Монолог

Почему не сравнить

Анатолий Найман 10 февраля 2021
Поделиться

Миллион раз повторены слова Адорно о том, что после Аушвица нельзя писать стихи. Нельзя беседовать так, как до Аушвица, так глядеть в глаза, так жить. И однако живем, один другому улыбаемся, болтаем, Катастрофа ушла в прошлое, как Потоп, как Атлантида под воду. Через 75 лет разговор об Аушвице вызывает реакцию, в общем, неприязненную, раздражение на неблаговоспитанного человека, в который раз лезущего с набившей оскомину бестактностью. Тем более у нас, в России. У вас сколько, шесть миллионов? А мы за то же время остались без тридцати, а то и всех сорока – погибших на фронте, в тылу, от голода, от ран.
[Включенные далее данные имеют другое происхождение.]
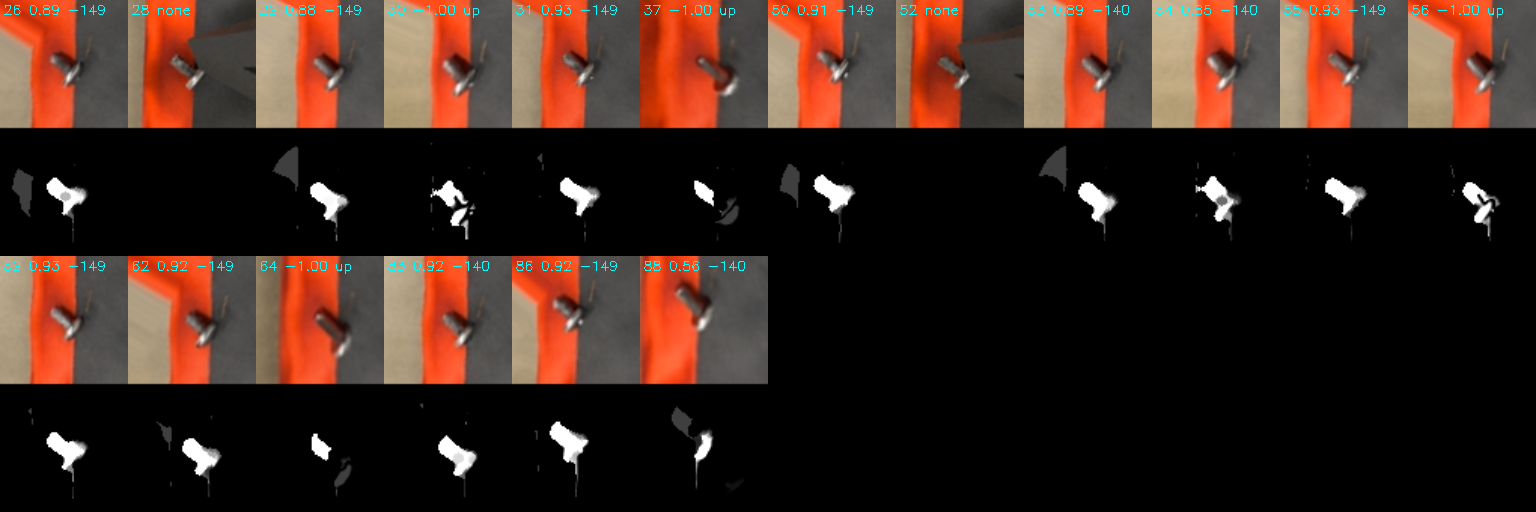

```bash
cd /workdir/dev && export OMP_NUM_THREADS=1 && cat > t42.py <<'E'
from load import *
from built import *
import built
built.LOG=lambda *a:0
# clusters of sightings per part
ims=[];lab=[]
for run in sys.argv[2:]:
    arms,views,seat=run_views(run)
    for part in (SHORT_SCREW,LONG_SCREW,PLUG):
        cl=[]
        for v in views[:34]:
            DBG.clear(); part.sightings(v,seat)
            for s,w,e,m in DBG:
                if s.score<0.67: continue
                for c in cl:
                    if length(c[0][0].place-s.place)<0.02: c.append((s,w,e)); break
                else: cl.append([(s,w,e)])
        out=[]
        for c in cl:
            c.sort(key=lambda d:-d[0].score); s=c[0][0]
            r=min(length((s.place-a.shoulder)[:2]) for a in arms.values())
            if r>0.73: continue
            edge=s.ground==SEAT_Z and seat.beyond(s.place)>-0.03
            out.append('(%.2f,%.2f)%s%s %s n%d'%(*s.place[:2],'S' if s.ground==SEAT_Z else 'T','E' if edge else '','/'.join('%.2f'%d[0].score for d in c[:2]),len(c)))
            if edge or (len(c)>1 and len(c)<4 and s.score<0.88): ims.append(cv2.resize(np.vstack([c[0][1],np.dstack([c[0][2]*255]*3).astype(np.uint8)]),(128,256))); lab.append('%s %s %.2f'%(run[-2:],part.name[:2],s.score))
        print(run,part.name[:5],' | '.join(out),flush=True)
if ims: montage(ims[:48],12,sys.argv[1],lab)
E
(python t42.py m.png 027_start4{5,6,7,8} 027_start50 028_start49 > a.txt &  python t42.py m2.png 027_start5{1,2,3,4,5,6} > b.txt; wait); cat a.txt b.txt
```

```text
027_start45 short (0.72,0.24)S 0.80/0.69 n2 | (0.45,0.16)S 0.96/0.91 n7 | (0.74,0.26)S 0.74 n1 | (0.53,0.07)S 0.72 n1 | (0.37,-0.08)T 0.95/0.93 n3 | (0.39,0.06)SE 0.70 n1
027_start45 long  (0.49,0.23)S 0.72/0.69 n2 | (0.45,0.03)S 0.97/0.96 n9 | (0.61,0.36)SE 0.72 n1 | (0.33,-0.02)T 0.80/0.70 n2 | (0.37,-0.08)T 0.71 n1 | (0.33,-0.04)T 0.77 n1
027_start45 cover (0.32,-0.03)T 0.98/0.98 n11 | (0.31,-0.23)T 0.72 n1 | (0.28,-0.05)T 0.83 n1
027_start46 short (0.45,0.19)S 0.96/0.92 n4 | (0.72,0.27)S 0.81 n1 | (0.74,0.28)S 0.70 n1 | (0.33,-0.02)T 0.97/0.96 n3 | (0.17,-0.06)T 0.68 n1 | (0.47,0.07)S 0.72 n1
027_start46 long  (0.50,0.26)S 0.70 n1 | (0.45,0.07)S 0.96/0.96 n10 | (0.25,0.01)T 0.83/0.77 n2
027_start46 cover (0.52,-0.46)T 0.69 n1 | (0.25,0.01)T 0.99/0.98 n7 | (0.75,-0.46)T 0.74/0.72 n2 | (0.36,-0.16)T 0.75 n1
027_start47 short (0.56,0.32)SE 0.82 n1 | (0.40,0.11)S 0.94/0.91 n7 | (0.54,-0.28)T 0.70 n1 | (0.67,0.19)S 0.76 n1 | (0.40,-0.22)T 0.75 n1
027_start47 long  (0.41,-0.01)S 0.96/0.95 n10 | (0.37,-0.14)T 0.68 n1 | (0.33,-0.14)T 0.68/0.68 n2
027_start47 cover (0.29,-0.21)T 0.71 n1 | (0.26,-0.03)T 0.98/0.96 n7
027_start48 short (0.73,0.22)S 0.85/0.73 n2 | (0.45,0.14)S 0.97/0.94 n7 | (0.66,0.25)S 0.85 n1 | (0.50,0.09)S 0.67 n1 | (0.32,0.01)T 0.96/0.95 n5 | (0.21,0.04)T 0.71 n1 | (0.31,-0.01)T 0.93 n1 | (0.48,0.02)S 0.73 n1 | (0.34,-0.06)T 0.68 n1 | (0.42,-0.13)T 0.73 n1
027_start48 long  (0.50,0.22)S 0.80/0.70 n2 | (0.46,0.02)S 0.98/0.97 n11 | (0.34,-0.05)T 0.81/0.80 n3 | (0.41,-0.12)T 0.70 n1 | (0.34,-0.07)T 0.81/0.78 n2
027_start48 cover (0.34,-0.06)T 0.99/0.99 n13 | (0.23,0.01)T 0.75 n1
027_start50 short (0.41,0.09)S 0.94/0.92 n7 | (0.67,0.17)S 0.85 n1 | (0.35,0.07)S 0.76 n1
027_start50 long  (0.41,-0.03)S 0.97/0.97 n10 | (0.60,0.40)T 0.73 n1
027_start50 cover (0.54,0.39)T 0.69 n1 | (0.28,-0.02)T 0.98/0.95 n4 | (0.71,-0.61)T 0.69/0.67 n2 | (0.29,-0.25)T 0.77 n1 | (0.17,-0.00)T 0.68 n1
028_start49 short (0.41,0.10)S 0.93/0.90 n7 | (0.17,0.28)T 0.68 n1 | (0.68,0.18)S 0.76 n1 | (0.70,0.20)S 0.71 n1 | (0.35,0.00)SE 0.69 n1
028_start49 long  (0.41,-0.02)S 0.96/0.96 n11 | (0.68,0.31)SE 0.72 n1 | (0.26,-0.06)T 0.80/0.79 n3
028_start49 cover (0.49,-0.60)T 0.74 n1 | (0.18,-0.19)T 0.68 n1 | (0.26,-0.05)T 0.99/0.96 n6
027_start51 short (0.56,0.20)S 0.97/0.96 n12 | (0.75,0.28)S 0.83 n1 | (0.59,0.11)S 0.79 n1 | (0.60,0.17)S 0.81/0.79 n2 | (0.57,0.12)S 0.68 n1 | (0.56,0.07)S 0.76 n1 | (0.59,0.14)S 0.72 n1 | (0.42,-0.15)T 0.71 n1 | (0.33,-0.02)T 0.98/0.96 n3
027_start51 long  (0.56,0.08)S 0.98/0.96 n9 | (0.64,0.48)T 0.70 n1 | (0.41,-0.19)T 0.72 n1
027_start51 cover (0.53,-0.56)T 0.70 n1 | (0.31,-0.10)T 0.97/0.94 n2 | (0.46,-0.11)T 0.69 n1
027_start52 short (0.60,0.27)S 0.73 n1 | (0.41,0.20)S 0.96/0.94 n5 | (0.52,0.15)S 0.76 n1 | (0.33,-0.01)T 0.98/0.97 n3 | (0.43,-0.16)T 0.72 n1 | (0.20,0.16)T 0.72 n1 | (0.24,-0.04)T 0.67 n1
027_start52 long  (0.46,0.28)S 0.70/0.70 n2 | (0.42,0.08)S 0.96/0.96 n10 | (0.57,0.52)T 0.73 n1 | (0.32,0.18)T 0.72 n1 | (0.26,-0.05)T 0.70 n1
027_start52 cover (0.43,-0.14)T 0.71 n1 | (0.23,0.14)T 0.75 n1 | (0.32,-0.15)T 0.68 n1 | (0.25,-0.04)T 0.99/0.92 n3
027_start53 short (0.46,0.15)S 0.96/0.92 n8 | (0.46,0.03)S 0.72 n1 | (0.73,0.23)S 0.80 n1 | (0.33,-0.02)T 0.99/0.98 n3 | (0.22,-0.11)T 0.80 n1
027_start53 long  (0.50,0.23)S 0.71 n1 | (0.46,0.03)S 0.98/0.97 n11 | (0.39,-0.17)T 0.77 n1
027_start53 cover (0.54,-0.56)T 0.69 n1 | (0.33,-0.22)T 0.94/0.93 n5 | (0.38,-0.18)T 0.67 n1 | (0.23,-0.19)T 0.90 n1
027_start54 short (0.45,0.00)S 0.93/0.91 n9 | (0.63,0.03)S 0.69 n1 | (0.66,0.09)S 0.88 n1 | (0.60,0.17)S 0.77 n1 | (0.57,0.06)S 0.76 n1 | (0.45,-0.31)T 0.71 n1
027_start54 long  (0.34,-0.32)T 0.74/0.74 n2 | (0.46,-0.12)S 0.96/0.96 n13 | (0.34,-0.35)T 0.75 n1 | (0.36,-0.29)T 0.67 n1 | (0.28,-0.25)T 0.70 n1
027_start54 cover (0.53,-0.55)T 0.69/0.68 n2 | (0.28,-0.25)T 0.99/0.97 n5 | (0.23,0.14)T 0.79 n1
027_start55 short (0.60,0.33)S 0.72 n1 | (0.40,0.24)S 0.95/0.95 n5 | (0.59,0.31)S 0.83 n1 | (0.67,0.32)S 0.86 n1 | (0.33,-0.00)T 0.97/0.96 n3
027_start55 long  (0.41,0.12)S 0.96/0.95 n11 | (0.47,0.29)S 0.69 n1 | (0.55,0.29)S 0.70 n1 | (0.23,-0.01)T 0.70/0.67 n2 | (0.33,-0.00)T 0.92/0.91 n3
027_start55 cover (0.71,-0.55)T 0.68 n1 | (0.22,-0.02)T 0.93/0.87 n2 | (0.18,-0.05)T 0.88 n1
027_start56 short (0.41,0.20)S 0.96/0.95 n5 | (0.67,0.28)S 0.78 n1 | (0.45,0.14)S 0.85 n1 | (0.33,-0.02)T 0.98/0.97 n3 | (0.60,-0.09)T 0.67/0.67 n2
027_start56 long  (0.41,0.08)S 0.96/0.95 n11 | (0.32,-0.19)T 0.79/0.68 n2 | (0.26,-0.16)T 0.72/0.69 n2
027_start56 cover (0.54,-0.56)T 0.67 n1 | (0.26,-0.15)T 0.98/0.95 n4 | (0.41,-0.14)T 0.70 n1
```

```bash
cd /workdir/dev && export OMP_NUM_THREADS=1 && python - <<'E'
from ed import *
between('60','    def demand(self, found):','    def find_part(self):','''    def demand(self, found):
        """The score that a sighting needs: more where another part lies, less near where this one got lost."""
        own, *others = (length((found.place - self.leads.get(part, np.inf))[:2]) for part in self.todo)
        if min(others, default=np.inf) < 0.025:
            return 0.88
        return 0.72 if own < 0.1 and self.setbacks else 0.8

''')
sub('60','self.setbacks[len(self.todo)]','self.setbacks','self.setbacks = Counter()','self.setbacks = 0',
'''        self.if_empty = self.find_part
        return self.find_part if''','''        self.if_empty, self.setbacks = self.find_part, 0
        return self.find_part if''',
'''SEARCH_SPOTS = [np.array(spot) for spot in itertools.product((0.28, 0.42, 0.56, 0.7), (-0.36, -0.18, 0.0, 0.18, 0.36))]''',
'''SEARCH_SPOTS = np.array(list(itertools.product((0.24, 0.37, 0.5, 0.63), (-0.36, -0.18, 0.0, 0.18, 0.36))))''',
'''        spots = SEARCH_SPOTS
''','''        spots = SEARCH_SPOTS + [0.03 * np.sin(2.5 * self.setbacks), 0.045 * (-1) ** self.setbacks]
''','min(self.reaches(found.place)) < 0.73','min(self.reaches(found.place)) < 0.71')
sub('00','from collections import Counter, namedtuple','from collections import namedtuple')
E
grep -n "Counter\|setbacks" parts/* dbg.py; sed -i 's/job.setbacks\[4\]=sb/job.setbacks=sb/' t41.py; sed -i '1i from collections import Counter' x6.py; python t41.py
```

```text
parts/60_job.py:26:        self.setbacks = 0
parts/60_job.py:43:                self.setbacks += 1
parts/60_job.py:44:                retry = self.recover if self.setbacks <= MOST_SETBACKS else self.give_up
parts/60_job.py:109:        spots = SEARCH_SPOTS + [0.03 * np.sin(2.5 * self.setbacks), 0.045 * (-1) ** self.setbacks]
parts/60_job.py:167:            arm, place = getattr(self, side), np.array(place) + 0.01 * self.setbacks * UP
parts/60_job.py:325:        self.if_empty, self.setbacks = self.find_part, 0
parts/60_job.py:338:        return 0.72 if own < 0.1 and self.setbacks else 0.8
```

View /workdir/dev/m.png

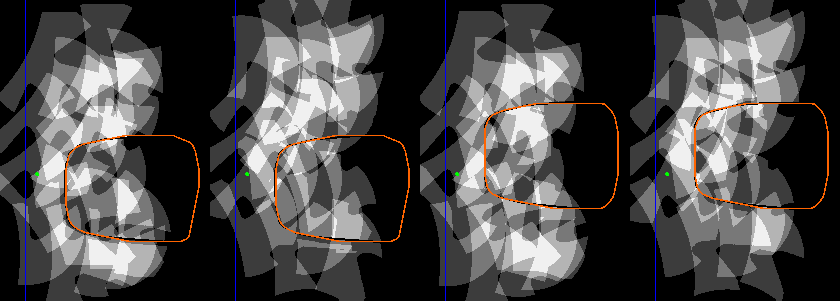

У вас половина народа? И мы лишились половины – если считать революцию, гражданскую войну, коллективизацию, террор. И наша половина числом раз в двадцать больше вашей. И ничего, не поднимаем шума, пишем стихи, веселимся как умеем.

А действительно, почему не сравнить? Только потому, что там шло истребление намеренное и объявленное? И по признаку расы? И именно евреев с их библейской и послебиблейской историей? Это, согласитесь, второстепенно, детали. Гибель, она и в Африке гибель. А чем она сопровождается, это эмоциональный фон и сила изложения фактов. Так что погибли, жаль, но что делать? И ваши, и наши – пусть земля им будет пухом, вечная память, все там будем. Но мы пока – живем и не хотим загонять свою жизнь под беспросветную тучу их страданий.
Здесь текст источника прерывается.